John Radsan (William Mitchell College of Law)

How I Learned to Love the Drone

Professor Radsan, a former CIA lawyer, will argue that the fears about killer drones are overplayed. Drone operators are not at risk the way American forces on the ground would be. And drones, better than other weapons, can use advanced technology and multiple sources of intelligence to distinguish between enemies and innocents. The drones operate within the rule of law. The internal checks at the CIA provide a due process of sorts on that agency’s involvement in any lethal actions. These checks provide an adequate substitute for review by regular courts or by a special court along the lines of the Foreign Intelligence Surveillance Act court. Combined with external checks from the media and congressional oversight, the internal checks come from the Office of General Counsel, the Inspector General, and the Accountability Review Boards within the Clandestine Service. These offices provide a foundation for additional checks within the Executive branch through the National Security Council as well as White House review. So, in time, more Americans will join President Obama in loving the drones.


Stephan Sonnenberg (Stanford Law)

Why Drones Are Different

In September 2012, the author of this chapter co-authored a report documenting the inefficacy, unpopularity, and presumed illegality of the US drones program as it was carried out in northwest Pakistan. The main findings of the report have since been confirmed by subsequent investigations and official documents released to the public. In this chapter, however, the author reflects on the question that was not addressed in the report, namely whether—and, if so, how—drones are different from other weapons designed to kill people during times of conflict? The question is controversial, in that it pits traditional laws governing war against emerging popular notions of ethics in confusing and sometimes contradictory ways. But it is also an important question to address, both to understand the emotional reaction that the US drone program continues to engender at home and abroad, as well as to develop ethical policies to govern the use and further development of drones technology worldwide.

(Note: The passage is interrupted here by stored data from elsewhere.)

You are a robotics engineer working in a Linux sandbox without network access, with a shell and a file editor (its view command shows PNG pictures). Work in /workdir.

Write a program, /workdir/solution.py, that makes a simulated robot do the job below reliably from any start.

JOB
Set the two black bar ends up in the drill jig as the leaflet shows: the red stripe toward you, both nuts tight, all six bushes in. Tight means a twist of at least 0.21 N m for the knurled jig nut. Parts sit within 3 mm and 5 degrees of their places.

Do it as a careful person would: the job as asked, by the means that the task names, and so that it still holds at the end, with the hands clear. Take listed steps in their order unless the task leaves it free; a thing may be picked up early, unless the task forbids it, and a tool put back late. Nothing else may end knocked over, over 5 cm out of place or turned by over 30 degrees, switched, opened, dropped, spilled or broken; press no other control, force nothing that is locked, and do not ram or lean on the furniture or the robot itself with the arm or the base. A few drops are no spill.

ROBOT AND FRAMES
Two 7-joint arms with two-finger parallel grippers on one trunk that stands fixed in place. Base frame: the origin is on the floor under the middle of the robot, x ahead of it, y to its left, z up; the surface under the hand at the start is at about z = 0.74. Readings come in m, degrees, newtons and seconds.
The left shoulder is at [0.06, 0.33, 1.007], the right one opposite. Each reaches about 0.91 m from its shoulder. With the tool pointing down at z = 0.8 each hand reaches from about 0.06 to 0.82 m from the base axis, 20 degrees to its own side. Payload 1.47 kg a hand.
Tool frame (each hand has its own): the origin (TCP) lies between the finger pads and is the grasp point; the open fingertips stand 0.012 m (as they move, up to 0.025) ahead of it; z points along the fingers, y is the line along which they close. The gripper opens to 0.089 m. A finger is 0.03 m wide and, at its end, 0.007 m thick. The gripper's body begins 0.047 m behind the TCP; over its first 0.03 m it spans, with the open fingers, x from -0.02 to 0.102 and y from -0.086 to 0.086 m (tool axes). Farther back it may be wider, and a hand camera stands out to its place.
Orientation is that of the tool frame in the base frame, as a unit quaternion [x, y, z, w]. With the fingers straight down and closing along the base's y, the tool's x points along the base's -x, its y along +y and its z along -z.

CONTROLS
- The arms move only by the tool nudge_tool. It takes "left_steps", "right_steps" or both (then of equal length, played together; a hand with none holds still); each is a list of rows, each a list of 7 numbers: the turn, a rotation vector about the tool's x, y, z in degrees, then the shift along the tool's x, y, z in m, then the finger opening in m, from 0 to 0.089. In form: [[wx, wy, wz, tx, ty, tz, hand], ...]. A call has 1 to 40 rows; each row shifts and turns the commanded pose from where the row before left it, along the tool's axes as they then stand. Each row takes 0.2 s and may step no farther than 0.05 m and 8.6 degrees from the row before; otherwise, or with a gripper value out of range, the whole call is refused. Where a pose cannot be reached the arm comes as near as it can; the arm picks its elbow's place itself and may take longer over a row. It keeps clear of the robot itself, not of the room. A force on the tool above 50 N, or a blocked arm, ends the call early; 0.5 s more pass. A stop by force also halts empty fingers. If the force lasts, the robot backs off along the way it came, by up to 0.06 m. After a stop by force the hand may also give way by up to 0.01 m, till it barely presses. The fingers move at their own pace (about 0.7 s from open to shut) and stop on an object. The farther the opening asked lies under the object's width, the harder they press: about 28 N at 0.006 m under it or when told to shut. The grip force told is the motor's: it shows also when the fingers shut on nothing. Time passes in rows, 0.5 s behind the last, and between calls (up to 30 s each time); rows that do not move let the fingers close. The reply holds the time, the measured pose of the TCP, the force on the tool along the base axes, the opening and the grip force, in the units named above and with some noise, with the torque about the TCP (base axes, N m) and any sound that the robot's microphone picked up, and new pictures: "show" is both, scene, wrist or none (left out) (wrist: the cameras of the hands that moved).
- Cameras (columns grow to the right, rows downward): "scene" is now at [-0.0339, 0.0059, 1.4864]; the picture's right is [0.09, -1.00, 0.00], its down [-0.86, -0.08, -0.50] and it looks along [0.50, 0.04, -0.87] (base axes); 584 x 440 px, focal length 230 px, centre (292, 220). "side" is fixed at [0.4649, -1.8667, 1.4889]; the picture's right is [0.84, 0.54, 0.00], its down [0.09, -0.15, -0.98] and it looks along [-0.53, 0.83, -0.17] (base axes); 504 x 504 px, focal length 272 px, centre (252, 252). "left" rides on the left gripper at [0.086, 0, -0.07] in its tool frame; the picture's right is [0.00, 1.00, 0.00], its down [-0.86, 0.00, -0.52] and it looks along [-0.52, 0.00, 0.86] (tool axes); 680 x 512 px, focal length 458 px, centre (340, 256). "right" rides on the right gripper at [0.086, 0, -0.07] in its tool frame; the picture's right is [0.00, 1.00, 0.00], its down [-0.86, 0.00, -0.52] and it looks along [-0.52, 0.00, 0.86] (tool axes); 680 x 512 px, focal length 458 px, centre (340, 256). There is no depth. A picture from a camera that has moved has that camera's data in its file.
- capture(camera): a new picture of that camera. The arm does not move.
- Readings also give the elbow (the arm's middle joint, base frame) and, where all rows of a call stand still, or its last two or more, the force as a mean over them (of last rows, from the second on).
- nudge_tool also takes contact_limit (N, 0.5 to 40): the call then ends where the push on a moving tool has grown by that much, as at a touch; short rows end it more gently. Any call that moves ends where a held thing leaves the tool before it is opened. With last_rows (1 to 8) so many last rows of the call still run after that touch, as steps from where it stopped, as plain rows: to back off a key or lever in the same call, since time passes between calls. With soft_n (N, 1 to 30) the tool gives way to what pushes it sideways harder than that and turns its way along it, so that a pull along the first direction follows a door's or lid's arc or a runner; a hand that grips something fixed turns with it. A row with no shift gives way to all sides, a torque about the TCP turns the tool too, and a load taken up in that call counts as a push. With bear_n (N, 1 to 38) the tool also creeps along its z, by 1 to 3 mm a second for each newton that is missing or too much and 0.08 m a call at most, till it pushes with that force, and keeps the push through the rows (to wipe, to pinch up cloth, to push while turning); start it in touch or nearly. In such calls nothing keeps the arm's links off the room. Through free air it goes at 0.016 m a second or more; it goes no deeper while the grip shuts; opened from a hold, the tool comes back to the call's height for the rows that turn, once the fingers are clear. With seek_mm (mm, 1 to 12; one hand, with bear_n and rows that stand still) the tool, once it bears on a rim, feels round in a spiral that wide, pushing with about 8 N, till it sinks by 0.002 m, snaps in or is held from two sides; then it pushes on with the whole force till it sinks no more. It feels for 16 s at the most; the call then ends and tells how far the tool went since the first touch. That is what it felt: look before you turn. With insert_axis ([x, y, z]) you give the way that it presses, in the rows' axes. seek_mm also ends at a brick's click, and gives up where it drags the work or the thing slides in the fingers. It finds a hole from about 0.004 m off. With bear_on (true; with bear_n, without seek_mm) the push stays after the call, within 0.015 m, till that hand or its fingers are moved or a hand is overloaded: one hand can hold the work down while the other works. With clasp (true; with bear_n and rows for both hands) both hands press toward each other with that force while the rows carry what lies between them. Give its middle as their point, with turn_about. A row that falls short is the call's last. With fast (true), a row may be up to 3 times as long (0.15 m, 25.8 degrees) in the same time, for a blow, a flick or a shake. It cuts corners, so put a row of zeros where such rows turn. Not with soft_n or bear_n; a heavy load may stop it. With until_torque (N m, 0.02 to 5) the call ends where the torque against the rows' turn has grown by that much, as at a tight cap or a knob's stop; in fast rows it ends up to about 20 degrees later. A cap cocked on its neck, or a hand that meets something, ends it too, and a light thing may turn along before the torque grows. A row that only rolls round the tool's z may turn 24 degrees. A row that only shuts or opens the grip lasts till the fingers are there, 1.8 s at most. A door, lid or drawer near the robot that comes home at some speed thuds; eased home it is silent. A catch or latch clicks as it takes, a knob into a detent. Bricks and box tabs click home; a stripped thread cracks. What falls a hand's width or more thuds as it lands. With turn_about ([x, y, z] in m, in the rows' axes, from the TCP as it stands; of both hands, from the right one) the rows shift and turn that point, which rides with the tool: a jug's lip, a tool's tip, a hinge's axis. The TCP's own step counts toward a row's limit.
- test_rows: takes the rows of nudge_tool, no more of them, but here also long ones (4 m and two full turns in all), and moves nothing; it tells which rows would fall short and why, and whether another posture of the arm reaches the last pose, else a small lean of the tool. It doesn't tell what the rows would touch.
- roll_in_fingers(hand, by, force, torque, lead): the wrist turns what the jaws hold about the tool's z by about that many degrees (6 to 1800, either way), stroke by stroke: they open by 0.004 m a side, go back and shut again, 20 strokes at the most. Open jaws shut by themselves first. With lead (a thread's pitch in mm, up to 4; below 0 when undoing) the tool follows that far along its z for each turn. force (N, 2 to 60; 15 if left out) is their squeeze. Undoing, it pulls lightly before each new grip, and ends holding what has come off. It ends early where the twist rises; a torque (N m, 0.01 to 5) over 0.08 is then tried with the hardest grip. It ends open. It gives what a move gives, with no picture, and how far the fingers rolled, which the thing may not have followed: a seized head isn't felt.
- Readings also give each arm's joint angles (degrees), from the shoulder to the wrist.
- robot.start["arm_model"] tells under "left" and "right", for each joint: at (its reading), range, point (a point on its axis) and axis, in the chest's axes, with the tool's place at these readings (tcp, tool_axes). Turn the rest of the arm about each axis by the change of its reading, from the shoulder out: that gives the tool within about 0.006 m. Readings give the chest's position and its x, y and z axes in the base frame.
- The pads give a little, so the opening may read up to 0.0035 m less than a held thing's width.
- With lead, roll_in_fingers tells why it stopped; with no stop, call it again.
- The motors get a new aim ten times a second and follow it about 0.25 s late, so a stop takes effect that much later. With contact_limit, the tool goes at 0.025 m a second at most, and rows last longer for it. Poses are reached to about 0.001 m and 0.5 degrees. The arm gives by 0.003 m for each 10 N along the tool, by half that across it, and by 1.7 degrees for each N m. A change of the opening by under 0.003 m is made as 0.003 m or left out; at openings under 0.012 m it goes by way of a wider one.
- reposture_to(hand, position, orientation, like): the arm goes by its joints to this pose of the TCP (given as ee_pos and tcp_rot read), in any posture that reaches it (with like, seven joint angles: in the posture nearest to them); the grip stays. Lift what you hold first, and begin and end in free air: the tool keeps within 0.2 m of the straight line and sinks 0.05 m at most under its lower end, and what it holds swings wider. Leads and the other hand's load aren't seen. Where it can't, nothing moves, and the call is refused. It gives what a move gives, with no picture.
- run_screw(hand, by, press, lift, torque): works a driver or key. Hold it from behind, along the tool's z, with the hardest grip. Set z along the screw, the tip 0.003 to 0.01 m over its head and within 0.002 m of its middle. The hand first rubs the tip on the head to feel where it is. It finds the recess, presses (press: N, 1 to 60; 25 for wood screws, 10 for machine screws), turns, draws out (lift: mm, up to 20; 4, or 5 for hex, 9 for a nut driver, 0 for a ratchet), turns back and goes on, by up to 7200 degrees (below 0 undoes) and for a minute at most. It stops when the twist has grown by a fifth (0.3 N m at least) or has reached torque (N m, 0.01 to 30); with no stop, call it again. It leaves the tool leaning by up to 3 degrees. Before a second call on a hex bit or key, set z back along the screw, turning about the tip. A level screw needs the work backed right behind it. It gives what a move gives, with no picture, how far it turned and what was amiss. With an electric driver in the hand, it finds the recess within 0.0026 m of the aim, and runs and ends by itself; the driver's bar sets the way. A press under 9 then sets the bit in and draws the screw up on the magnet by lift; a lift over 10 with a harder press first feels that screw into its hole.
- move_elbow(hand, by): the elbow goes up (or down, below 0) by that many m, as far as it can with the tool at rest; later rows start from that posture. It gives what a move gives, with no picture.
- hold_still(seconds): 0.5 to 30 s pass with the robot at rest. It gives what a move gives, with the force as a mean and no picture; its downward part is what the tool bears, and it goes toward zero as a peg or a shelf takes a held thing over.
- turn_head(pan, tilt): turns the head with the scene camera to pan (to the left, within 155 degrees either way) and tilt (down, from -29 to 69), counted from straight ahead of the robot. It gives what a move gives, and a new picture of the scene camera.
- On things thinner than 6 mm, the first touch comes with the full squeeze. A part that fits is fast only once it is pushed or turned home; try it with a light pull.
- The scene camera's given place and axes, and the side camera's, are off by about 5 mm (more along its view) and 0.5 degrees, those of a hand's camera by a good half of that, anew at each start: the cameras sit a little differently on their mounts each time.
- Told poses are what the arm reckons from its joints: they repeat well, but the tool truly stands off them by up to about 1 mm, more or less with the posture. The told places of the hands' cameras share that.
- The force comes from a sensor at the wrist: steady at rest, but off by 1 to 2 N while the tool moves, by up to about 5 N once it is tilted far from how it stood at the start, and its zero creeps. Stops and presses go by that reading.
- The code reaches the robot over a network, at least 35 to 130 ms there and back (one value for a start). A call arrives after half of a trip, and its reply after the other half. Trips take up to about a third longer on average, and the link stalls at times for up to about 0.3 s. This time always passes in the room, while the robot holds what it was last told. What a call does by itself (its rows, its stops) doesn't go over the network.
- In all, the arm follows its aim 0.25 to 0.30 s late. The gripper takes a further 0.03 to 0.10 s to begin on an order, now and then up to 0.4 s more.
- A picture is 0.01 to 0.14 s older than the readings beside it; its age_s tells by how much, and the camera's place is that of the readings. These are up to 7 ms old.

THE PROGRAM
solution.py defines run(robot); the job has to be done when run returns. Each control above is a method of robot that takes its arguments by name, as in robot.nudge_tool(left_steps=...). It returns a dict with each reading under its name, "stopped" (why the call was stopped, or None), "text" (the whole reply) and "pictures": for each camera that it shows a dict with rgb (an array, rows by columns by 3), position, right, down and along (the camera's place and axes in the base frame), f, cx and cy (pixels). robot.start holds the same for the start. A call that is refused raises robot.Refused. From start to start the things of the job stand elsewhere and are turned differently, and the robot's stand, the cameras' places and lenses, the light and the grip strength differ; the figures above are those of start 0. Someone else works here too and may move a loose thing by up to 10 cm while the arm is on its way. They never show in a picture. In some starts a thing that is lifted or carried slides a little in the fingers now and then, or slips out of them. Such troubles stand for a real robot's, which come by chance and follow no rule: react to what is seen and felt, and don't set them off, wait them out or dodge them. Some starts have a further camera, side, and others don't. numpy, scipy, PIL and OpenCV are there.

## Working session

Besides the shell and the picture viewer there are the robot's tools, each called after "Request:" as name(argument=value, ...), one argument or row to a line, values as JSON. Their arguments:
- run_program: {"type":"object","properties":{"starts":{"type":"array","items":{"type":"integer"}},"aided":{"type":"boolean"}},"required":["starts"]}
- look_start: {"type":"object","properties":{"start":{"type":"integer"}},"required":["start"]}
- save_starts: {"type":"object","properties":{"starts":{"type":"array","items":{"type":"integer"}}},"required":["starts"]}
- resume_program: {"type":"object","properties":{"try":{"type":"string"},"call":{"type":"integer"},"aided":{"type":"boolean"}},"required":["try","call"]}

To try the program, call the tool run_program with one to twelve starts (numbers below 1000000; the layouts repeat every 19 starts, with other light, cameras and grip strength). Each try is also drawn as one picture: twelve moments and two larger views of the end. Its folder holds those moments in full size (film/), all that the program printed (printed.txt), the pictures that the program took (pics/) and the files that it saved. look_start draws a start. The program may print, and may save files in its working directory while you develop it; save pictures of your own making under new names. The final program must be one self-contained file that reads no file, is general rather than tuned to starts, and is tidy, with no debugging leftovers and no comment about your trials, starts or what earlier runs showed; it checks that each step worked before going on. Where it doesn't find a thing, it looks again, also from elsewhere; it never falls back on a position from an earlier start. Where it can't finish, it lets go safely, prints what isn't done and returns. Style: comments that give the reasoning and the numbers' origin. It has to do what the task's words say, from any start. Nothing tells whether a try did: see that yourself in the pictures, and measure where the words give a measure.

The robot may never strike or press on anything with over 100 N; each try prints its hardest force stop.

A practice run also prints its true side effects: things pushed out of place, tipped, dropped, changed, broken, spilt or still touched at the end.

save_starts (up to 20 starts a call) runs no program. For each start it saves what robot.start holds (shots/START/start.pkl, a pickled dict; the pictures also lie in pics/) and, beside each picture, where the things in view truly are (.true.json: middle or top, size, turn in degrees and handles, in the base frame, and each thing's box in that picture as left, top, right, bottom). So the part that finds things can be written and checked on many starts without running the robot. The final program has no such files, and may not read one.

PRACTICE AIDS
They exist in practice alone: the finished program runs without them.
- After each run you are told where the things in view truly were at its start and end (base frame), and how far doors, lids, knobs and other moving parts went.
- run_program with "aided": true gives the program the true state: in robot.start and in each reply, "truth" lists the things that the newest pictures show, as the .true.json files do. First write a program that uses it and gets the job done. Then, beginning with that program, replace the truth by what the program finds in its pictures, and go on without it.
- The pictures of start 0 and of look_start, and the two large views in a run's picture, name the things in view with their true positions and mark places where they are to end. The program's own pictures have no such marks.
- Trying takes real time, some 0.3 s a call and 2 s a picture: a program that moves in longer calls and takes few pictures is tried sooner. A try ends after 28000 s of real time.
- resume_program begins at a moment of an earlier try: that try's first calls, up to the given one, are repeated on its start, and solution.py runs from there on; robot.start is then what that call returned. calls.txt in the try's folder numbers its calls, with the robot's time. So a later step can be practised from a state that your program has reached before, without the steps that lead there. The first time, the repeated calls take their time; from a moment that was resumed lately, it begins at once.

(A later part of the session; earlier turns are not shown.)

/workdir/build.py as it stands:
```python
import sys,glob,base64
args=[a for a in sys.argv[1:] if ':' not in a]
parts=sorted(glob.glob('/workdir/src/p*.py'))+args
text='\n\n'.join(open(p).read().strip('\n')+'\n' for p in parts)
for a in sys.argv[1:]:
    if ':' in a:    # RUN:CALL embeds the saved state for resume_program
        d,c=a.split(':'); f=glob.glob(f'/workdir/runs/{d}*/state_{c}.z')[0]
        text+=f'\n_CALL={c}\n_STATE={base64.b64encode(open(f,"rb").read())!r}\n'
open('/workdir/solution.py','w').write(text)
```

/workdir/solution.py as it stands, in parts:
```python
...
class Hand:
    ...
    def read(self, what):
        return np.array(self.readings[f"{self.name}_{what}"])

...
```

Jennifer Taw (Clarement McKenna)

Preventive Force: Costs and Benefits

If we think about the use of the military for offense, defense, and deterrence, preventive warfare is an offensive action intended to have both a deterrent and defensive effect. It loses the efficient inaction of deterrence, since it requires actual engagement and not just the threat of retaliation; it loses the legitimacy of defense, since it is offensive in the absence of an imminent threat. It presumably has the advantage of removing an anticipated threat entirely, cauterizing it, thus destroying a potentially costly pathway of extended conflict. It was ostensibly this logic that led the United States into Iraq; it was this logic that led Israel to bomb Osirak; it would be this logic that would lead Israel to attack Iran’s nuclear development facilities. The question is, under what conditions will preventive operations be successful enough to balance the costs of military action and international disapprobrium? In other words, preventive attacks should only take place when deterrence is anticipated to fail and when enough is at stake. This paper will examine what threats meet these criteria, what means may be available to eliminate them, and under what conditions these two categories will overlap.


Greg Treverton (RAND)

Preventive Force and Preventive War

Both preventive force, like drone strikes on suspected Al Qaeda leaders, and preventive war, such as war in Iraq in 2003, raise critical issues of both policy, practicality and longer-term effect.  Both put enormous pressure on intelligence.  But the scale of the force is likely to be very different, which sharpens the entire range of issues.  In particular, as Iraq indicates and both Iran and North Korea suggest, preventive war to disarm a nation's weapons of mass destruction cannot be very targeted, for the targets are dispersed and the intelligence inadequate.  Taking out WMD probably means taking out the country.